Esta convergencia da paso al convencimiento de que el relativismo ético, lejos de dejar abierto un apacible campo de diálogo social, sirve de entrada a un utilitarismo economicista, incompatible tanto con la antropología cristiana como con el no archivado anticapitalismo habermasiano. Desde éste, la entrada en juego de la biotecnología obliga a plantearse si habrá que comportarse "autónomamente", con el apoyo tanto de consideraciones éticas personales como una regulación pública basada en "una democrática conformación de voluntad", o si todo consistirá en actuar "arbitrariamente de acuerdo con preferencias subjetivas, que encuentran satisfacción en el mercado". El dilema ética-mercantilismo queda así meridianamente expuesto. Hay que establecer si lo que las intervenciones en el genoma propician es "un incremento de libertad necesitado de regulación" ética, o si se limitan a dar vía libre a unas subjetivas "preferencias no necesitadas de autolimitación alguna" (16).

Benedicto XVI tenía también previsto abundar en ello. La técnica puede acabar entendiéndose como instrumento "de una libertad absoluta, que desea prescindir de los límites inherentes a las cosas" (17). Ello le lleva a diagnosticar que "el peligro del mundo occidental" es que "se rinda ante la cuestión de la verdad. Y eso significa al mismo tiempo que la razón, al final, se doblega ante la presión de los intereses y ante el atractivo de la utilidad, y se ve forzada a reconocerla como criterio último" (18). Ética o mercado, a su modo, también contrapuestos.
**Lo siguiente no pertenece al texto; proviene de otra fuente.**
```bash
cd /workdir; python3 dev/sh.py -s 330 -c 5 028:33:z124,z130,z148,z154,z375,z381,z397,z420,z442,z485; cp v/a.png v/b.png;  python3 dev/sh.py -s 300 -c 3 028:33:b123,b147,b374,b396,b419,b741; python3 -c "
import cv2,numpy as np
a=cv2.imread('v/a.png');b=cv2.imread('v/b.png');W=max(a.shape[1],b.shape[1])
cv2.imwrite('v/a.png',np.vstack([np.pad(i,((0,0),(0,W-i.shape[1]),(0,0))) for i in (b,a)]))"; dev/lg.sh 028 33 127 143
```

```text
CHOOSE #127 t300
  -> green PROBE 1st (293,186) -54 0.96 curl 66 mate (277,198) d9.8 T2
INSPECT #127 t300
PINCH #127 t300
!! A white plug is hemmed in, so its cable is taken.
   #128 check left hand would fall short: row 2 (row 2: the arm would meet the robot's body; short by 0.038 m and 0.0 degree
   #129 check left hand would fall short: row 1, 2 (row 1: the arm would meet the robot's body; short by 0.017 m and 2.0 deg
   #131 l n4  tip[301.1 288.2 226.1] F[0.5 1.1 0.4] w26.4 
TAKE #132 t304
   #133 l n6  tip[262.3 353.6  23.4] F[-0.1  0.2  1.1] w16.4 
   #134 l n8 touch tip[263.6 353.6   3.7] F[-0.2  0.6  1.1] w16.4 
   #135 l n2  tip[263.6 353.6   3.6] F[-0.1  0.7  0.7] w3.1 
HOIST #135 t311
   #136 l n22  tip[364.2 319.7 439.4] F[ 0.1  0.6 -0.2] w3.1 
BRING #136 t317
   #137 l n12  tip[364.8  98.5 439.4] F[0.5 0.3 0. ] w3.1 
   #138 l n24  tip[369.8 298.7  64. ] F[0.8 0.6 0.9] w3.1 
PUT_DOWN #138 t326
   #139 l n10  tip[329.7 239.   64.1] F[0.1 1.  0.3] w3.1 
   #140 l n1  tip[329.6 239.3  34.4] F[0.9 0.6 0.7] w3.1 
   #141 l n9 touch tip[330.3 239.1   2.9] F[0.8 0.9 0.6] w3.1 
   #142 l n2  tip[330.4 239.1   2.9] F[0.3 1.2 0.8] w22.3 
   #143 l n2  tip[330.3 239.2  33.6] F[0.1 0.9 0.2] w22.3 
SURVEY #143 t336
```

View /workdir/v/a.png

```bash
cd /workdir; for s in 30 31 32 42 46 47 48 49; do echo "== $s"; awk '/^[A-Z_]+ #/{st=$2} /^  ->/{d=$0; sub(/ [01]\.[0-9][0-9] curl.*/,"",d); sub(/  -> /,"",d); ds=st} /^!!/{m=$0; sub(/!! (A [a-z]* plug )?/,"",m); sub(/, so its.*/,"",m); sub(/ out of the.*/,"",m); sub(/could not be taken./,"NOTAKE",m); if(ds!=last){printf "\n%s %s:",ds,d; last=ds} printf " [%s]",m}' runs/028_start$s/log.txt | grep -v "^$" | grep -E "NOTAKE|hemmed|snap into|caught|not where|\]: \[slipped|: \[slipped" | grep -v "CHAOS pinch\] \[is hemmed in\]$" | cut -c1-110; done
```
CONOCIMIENTO, INTERÉS Y BIOTECNOLOGÍA

El Habermas que comencé a leer a finales de los sesenta andaba muy ocupado en una Ideologiekritik muy sensible al juego de conocimiento e interés (19). Le parecía decisivo que el pensador suscribiera un "interés directivo del conocimiento" con valencia emancipadora (20). Años después Benedicto XVI, en ese discurso que una Universidad renunciaría a oír, de la manera más ridícula imaginable, lo citará para alabar su propuesta de un "proceso de argumentación sensible a la verdad (wahrheitssensibles Argumentationsverfahren)". Lo hará enlazando también conocimiento e interés, al apuntar que "es muy difícil transformarlo en una praxis política", porque hoy "la sensibilidad por la verdad se ve siempre arrollada de nuevo por la sensibilidad por los intereses" (21).

La biotecnología se convertirá en campo de juego arquetípico a la hora de escenificar el problema. A Habermas le incitará a plantear la necesidad de esa fundada autorrestricción ("begründete Enthaltsamkeit"), que le sirvió de título en el discurso que pronunciara en Zurich el 9.IX.2000, en el que abordaba el "estatuto moral de la vida humana pre-personal". Relegando la condición de persona a lo meramente jurídico, considera éticamente exigible la protección de una vida ya humana. Se muestra alarmado porque la investigación con embriones y el diagnóstico pre-implantatorio "ejemplifican un peligro que cabría vincular a la metáfora de la cría de hombres"; de aire más ganadero que sanitario, le parecía bastante alejada del imperativo moral kantiano del "trato no instrumentalizador con una segunda persona", que caracterizaría a la "lógica del sanar" (22).

Benedicto XVI aceptará sin vacilar ese protagonismo temático: "En la actualidad, la bioética es un campo prioritario y crucial en la lucha cultural entre el absolutismo de la técnica y la responsabilidad moral". Nos encontramos ante "un ámbito muy delicado y decisivo, donde se plantea con toda su fuerza dramática la cuestión fundamental: si el hombre es un producto de sí mismo o si depende de Dios. Los descubrimientos científicos en este campo y las posibilidades de una intervención técnica han crecido tanto que parecen imponer la elección entre estos dos tipos de razón: una razón abierta a la trascendencia o una razón encerrada en la inmanencia". La conclusión brota con facilidad: "la racionalidad del quehacer técnico centrada sólo en sí misma se revela como irracional, porque comporta un rechazo firme del sentido y del valor". Como acostumbra, concluirá con una llamada a la confluencia de razón y fe: "Atraída por el puro quehacer técnico, la razón sin la fe se ve avocada a perderse en la ilusión de su propia omnipotencia. La fe sin la razón corre el riesgo de alejarse de la vida concreta de las personas" (23).